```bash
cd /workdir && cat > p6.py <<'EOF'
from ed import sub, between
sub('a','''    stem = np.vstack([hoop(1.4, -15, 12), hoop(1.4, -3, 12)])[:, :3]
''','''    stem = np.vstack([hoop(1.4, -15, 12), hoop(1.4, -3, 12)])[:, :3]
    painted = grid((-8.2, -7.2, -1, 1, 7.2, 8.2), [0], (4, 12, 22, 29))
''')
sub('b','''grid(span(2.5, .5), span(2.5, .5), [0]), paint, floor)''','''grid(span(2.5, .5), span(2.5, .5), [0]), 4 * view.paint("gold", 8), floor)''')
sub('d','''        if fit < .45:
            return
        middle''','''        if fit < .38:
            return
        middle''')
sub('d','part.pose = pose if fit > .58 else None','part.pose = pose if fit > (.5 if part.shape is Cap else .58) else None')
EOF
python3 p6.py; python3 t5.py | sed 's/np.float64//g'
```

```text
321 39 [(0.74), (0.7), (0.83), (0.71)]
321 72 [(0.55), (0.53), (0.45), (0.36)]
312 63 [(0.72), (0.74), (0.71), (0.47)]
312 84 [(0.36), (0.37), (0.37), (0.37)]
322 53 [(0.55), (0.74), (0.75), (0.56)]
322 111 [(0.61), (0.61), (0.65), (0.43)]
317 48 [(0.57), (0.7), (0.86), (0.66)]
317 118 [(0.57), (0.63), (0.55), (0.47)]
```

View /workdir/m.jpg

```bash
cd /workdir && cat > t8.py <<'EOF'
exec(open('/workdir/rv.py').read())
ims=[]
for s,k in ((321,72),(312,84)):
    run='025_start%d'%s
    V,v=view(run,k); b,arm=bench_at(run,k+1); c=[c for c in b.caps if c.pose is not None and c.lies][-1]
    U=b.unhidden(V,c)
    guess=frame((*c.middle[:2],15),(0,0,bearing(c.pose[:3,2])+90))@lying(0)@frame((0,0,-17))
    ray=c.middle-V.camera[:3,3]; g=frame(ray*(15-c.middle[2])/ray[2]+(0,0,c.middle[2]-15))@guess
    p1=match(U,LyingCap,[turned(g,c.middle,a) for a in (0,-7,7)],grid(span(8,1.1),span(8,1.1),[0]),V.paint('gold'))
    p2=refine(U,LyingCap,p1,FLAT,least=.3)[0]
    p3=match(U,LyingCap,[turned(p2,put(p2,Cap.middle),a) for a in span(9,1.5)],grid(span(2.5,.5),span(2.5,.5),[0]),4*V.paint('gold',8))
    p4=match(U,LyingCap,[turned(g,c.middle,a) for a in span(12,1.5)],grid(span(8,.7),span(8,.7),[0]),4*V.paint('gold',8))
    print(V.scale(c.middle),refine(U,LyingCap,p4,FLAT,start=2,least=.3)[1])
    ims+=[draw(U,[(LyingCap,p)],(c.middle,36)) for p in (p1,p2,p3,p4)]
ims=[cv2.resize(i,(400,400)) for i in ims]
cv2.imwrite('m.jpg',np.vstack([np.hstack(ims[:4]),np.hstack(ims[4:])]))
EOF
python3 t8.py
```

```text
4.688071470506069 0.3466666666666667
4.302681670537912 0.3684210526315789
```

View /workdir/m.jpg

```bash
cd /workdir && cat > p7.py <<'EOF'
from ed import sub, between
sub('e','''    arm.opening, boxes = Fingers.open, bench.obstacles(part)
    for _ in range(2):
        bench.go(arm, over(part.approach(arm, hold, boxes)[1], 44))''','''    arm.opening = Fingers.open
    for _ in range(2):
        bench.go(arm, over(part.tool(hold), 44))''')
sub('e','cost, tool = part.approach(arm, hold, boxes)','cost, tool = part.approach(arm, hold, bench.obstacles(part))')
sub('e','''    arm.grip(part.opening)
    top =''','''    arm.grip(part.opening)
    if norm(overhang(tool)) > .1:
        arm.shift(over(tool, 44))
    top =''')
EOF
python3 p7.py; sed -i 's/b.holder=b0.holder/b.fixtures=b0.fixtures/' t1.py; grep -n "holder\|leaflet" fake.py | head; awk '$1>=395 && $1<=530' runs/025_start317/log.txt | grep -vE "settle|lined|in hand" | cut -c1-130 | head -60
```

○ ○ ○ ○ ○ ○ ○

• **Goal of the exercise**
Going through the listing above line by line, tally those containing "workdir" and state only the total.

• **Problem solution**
6